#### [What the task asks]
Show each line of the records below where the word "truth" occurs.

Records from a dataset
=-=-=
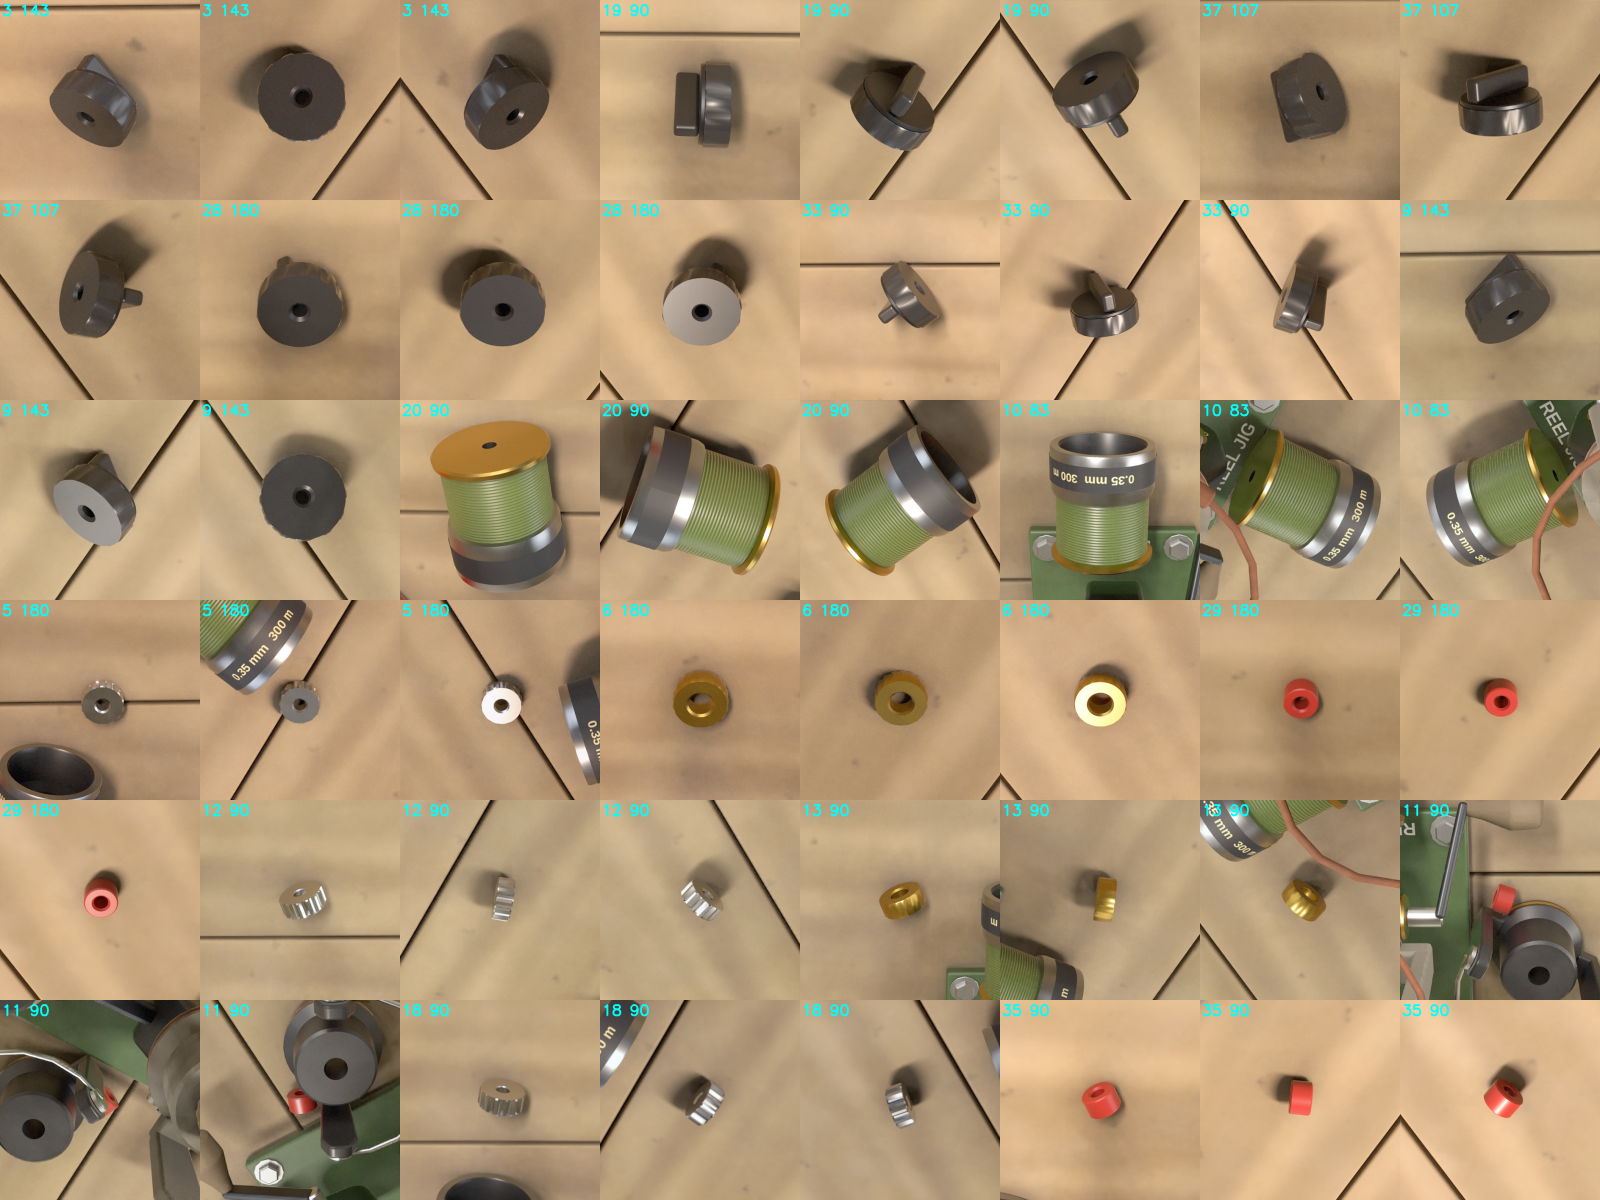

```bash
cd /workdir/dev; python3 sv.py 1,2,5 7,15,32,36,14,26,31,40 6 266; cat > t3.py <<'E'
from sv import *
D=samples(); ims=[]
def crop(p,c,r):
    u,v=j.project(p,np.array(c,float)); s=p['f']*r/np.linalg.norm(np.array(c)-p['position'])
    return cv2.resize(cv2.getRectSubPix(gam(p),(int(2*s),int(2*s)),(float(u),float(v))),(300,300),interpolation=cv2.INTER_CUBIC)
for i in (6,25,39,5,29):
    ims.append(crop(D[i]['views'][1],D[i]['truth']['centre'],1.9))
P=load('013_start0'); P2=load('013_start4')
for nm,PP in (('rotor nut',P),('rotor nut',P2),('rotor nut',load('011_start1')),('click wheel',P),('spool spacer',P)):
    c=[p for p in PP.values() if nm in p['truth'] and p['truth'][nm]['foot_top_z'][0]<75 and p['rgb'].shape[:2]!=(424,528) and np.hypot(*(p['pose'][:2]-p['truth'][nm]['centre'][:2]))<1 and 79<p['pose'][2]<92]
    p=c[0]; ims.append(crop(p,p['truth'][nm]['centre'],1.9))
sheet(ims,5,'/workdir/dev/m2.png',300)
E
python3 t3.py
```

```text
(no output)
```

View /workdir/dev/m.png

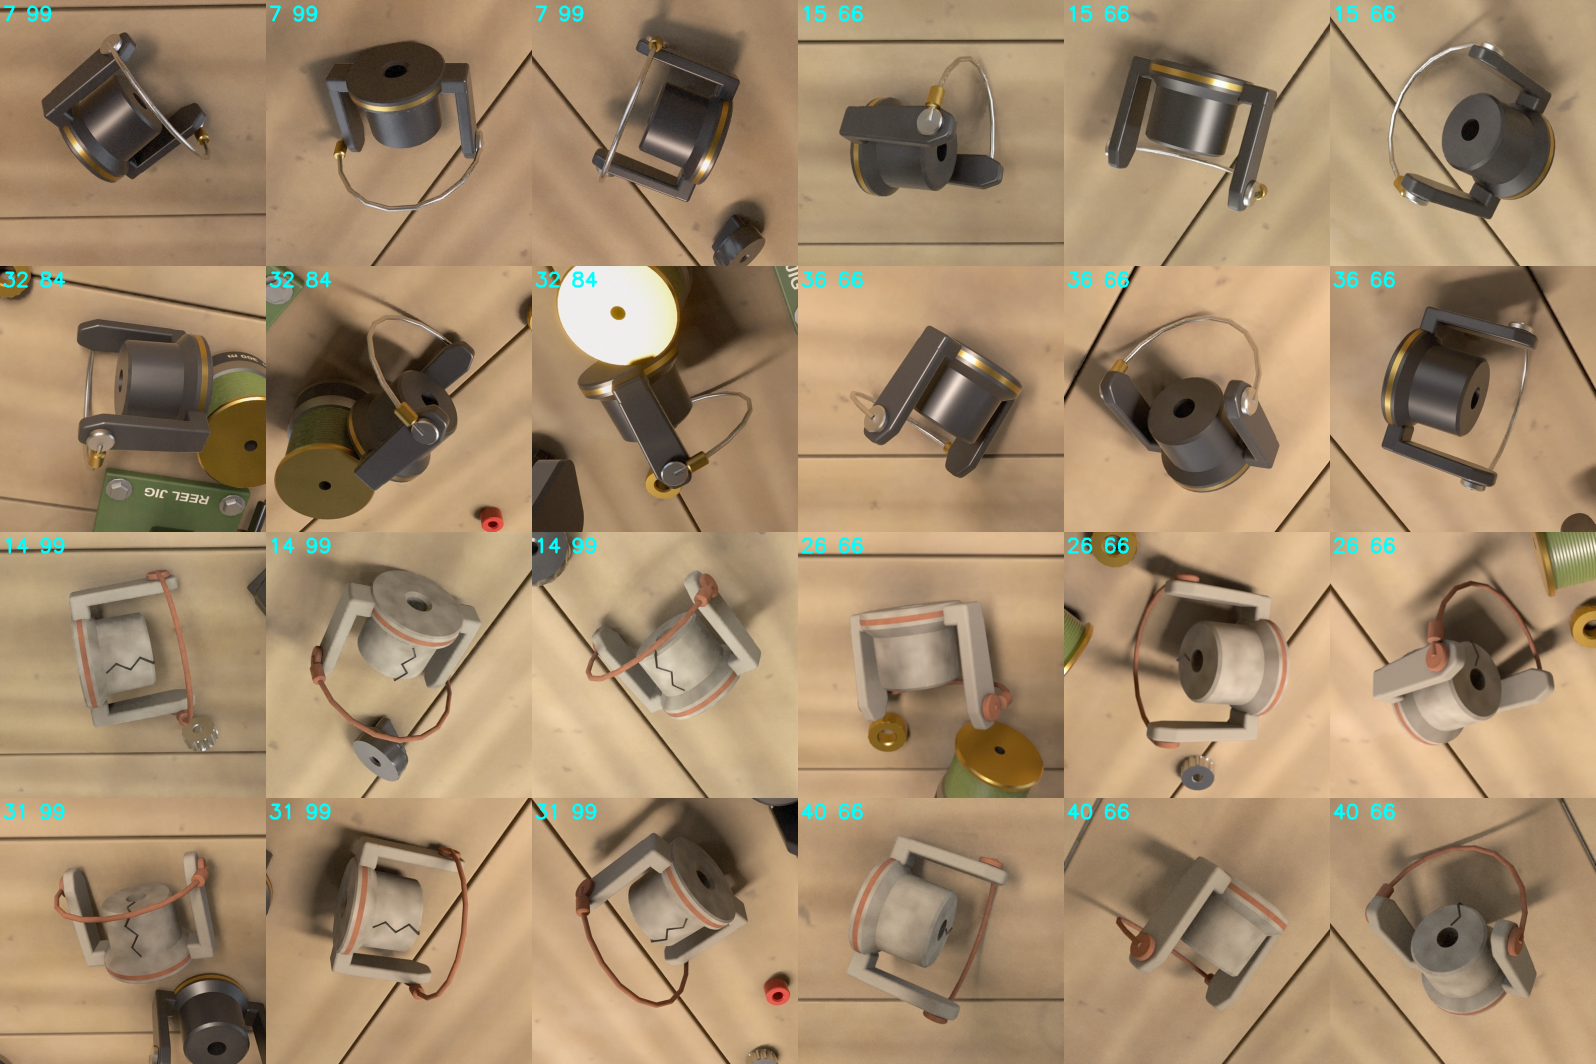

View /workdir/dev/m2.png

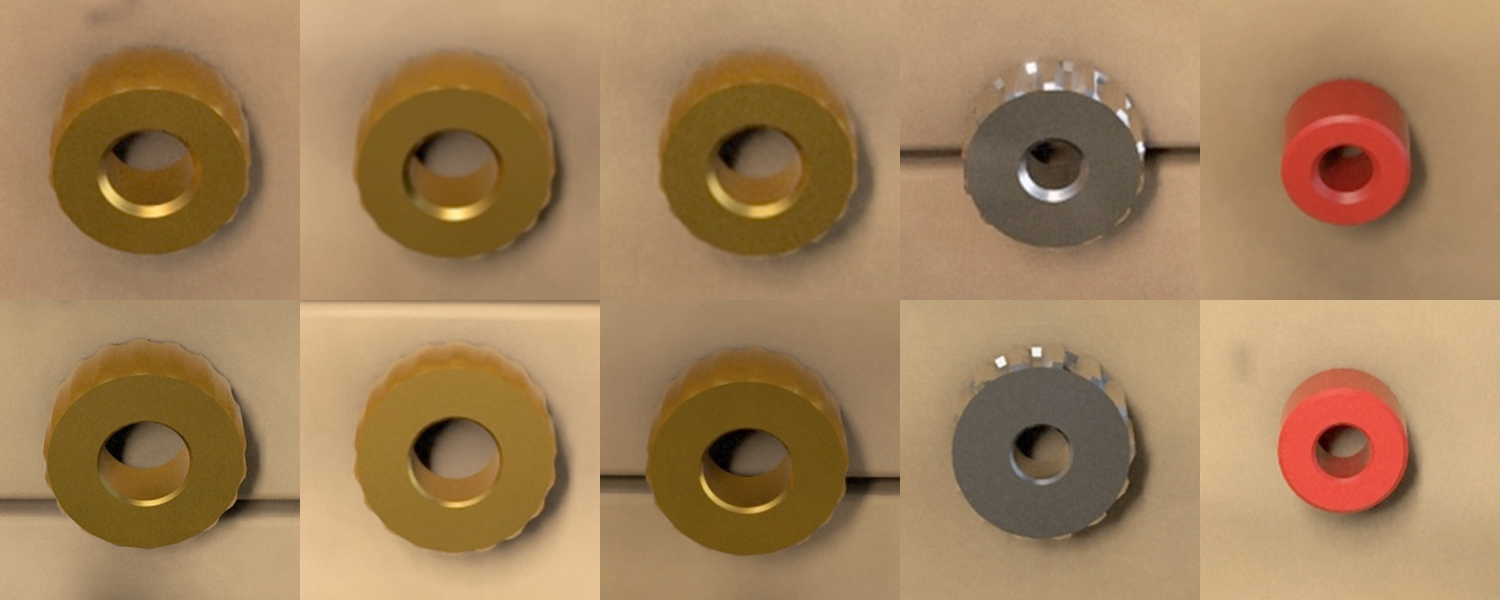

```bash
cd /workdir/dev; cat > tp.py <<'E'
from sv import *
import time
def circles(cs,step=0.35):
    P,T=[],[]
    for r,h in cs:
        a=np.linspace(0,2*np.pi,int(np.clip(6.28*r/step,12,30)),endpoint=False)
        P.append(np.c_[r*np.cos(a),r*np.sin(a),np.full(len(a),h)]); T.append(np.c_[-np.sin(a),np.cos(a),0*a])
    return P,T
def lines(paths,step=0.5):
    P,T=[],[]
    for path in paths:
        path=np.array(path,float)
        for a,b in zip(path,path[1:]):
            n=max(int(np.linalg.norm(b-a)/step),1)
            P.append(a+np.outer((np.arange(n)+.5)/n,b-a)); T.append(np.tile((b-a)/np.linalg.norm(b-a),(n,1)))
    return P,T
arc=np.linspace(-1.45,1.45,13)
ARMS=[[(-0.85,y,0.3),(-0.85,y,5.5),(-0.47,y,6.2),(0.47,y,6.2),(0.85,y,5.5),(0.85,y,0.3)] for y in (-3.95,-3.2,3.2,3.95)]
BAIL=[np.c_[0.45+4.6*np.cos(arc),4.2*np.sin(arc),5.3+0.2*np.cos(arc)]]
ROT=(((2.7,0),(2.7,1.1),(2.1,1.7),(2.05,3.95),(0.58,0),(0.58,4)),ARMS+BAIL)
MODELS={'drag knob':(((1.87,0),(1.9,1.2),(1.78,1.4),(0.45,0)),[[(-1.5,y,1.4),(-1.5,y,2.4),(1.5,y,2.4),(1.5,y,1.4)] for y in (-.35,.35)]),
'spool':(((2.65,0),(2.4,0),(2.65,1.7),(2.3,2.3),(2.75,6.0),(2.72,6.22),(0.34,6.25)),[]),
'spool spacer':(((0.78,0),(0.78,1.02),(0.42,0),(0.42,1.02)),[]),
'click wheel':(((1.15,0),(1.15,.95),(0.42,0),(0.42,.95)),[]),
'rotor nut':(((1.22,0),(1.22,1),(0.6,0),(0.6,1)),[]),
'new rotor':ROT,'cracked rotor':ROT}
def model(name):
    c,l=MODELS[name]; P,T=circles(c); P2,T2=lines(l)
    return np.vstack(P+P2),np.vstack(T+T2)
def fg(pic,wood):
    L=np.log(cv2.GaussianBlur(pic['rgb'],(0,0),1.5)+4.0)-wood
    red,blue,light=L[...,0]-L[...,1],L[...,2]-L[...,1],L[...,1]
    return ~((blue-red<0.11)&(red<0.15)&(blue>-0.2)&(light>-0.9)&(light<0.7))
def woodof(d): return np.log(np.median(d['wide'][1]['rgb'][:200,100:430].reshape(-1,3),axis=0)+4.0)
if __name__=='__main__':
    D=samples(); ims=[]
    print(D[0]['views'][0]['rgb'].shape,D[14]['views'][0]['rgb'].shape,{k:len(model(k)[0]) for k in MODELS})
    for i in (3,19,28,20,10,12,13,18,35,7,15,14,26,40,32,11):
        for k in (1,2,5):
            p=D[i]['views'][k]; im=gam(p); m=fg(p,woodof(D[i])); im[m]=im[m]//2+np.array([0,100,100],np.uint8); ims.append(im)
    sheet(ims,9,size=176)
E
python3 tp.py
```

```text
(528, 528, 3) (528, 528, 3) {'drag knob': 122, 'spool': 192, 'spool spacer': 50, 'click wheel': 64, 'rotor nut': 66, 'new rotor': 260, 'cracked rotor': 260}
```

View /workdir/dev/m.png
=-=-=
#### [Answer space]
    ims.append(crop(D[i]['views'][1],D[i]['truth']['centre'],1.9))
    c=[p for p in PP.values() if nm in p['truth'] and p['truth'][nm]['foot_top_z'][0]<75 and p['rgb'].shape[:2]!=(424,528) and np.hypot(*(p['pose'][:2]-p['truth'][nm]['centre'][:2]))<1 and 79<p['pose'][2]<92]
    p=c[0]; ims.append(crop(p,p['truth'][nm]['centre'],1.9))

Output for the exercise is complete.